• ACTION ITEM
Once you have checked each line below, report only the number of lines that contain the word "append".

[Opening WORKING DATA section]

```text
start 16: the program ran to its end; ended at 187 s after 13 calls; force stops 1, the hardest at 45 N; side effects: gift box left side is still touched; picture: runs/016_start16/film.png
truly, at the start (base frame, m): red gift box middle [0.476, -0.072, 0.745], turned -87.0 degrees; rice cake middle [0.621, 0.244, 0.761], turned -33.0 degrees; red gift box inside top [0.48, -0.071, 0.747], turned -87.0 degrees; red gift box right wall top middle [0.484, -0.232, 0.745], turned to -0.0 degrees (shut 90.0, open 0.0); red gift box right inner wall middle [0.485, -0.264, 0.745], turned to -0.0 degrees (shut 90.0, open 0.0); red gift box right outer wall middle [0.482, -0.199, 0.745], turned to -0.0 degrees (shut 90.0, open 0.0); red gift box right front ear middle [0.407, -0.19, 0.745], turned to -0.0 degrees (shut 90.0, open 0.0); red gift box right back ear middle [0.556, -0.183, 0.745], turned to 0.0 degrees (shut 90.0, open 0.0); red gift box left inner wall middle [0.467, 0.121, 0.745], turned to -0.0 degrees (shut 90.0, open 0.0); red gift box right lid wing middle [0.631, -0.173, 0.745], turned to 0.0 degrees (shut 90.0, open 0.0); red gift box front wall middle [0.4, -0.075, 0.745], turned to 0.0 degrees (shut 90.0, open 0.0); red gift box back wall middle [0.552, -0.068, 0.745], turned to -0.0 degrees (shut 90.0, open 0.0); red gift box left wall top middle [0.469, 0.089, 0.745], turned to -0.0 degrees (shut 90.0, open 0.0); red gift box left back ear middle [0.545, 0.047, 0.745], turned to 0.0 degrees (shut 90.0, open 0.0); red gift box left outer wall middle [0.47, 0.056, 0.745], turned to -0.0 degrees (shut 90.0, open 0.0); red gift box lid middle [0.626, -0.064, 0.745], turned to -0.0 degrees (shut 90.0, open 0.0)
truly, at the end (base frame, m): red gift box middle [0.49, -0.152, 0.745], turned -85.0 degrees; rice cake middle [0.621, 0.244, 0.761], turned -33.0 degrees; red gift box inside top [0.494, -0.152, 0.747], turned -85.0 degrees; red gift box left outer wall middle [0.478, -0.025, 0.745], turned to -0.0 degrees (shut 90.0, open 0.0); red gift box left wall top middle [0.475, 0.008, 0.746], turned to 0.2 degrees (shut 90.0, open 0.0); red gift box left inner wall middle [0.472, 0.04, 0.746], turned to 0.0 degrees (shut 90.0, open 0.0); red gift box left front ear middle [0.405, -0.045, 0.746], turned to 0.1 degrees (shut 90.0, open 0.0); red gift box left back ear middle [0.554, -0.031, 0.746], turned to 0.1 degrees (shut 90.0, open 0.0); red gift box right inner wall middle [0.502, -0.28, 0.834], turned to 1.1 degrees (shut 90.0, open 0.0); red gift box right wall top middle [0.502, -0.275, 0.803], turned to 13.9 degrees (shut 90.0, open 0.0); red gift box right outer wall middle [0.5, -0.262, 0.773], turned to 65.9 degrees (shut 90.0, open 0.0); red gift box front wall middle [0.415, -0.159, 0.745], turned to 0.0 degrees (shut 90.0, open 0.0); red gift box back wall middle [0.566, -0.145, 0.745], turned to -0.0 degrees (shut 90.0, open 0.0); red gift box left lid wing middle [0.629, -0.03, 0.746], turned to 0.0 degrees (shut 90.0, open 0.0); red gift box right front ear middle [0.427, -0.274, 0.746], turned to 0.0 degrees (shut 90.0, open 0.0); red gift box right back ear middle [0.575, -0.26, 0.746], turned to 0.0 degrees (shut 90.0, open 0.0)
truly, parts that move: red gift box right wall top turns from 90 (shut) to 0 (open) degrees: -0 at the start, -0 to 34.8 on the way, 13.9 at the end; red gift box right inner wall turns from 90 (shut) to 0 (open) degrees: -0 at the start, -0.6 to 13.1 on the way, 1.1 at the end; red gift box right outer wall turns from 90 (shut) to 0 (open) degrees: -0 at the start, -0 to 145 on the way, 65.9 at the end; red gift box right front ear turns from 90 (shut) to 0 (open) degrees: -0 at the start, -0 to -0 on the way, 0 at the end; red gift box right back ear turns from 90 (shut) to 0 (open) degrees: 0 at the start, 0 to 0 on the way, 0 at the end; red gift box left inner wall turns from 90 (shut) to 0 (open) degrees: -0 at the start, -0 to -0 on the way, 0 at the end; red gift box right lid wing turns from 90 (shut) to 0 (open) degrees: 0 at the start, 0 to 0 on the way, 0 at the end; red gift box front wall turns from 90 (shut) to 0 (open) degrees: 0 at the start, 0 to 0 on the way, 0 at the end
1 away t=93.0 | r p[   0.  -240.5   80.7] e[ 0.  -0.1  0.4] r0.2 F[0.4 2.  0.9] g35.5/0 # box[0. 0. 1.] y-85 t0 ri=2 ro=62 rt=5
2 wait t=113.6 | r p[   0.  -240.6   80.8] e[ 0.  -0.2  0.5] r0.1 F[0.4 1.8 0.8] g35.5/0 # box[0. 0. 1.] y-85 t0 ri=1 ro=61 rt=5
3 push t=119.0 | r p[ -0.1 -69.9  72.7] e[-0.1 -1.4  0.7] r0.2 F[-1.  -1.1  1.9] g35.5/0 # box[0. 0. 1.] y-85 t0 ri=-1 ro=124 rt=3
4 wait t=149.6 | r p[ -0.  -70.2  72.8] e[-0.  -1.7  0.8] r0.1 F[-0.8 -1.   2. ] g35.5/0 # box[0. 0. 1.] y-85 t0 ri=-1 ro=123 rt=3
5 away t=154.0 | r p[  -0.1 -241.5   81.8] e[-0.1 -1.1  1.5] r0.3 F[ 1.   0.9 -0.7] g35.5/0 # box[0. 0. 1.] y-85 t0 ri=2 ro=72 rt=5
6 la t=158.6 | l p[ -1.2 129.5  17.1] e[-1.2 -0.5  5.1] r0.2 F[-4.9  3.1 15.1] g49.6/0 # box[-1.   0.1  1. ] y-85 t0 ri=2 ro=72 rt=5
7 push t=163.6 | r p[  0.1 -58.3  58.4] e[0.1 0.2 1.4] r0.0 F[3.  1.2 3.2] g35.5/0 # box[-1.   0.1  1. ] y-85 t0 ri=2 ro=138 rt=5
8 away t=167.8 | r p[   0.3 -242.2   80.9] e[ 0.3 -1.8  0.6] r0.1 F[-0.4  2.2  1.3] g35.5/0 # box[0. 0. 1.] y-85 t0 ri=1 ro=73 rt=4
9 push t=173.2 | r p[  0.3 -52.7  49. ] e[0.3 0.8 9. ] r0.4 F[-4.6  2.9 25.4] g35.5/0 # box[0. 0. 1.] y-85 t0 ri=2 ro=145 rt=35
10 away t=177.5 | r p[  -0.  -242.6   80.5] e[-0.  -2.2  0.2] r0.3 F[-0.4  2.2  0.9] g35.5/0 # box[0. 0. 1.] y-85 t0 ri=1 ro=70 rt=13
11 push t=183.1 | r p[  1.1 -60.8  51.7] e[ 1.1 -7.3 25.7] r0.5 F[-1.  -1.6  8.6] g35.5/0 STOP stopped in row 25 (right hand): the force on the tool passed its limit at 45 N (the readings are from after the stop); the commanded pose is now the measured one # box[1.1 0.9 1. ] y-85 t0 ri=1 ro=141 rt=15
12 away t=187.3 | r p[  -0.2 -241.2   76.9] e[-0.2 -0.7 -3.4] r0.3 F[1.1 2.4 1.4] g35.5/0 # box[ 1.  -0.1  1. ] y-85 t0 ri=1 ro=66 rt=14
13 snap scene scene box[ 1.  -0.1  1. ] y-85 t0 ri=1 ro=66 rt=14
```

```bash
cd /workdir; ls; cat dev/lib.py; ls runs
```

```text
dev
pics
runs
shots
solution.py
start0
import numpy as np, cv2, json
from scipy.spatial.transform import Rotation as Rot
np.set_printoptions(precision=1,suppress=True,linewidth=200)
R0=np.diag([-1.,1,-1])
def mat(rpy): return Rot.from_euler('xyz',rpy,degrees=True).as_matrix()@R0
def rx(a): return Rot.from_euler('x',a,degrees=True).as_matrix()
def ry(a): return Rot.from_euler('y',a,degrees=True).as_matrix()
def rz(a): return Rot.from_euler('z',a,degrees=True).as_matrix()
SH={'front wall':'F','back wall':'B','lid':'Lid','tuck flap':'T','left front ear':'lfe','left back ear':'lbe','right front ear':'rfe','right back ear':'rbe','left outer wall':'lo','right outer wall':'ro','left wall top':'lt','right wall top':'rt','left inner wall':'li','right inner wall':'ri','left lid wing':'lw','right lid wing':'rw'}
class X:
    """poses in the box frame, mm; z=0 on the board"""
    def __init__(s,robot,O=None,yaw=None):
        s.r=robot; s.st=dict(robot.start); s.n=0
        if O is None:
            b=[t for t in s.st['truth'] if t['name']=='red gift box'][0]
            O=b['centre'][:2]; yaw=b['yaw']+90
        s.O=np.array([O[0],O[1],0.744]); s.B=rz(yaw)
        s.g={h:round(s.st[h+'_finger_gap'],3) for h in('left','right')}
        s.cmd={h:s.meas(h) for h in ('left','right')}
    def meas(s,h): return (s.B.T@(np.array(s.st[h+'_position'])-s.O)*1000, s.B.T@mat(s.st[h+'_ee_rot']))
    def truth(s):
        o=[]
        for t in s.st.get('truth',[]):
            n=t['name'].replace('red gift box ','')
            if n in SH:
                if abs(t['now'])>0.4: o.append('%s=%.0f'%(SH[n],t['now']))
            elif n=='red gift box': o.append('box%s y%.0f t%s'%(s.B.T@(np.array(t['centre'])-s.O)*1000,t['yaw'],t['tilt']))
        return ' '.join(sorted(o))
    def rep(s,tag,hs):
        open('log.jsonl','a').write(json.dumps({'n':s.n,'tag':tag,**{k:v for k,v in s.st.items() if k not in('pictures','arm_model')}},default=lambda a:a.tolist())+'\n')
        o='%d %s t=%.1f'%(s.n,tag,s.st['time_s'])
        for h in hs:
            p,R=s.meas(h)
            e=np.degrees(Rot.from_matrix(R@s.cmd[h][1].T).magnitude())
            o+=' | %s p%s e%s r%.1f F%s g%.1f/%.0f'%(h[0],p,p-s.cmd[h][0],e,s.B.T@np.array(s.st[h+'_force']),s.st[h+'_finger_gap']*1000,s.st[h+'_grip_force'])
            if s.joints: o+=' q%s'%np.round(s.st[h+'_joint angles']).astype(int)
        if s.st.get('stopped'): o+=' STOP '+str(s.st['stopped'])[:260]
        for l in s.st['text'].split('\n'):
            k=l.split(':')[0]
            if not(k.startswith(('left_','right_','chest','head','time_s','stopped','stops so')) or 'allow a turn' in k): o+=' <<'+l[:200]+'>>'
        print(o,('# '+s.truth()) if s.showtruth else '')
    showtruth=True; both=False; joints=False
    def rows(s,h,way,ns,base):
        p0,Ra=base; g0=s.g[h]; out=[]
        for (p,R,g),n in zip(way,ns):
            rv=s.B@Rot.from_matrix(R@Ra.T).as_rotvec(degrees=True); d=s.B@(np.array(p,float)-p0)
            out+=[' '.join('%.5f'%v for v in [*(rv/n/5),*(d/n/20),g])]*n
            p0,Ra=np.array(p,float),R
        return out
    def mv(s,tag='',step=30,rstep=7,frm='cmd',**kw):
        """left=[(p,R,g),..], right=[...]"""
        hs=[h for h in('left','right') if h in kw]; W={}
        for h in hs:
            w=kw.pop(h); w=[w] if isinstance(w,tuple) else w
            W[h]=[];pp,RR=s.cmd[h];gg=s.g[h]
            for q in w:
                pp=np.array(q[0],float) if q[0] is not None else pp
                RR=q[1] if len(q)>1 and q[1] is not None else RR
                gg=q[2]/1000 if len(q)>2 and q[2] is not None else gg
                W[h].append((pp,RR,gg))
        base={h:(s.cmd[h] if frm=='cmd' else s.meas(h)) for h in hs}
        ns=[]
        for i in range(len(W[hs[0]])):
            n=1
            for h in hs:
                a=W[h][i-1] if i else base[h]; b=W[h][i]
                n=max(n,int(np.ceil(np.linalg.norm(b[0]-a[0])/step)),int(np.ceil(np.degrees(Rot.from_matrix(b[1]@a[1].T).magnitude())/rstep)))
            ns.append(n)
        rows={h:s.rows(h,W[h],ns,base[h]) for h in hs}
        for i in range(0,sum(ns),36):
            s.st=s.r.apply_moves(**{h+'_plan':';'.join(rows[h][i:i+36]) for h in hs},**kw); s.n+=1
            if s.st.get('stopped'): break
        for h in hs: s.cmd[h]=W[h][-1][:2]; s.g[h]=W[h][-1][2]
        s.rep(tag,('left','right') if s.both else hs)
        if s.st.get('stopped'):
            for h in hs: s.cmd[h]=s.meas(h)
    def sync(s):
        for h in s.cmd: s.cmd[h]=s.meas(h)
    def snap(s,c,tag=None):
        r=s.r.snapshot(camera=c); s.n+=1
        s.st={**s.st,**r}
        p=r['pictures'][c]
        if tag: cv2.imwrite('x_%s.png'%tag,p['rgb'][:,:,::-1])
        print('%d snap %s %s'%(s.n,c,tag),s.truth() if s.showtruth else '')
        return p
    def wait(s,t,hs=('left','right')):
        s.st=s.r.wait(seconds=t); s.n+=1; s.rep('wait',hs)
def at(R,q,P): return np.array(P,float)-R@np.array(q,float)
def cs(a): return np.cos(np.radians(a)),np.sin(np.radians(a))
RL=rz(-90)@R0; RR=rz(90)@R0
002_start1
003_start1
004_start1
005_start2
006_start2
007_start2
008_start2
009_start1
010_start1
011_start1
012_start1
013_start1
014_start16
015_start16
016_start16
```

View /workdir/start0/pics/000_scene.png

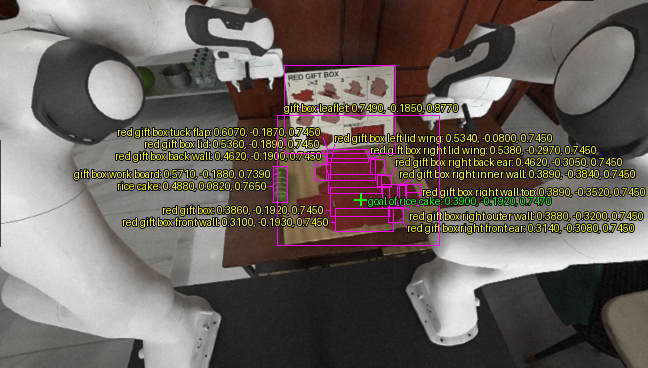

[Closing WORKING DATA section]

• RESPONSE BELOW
4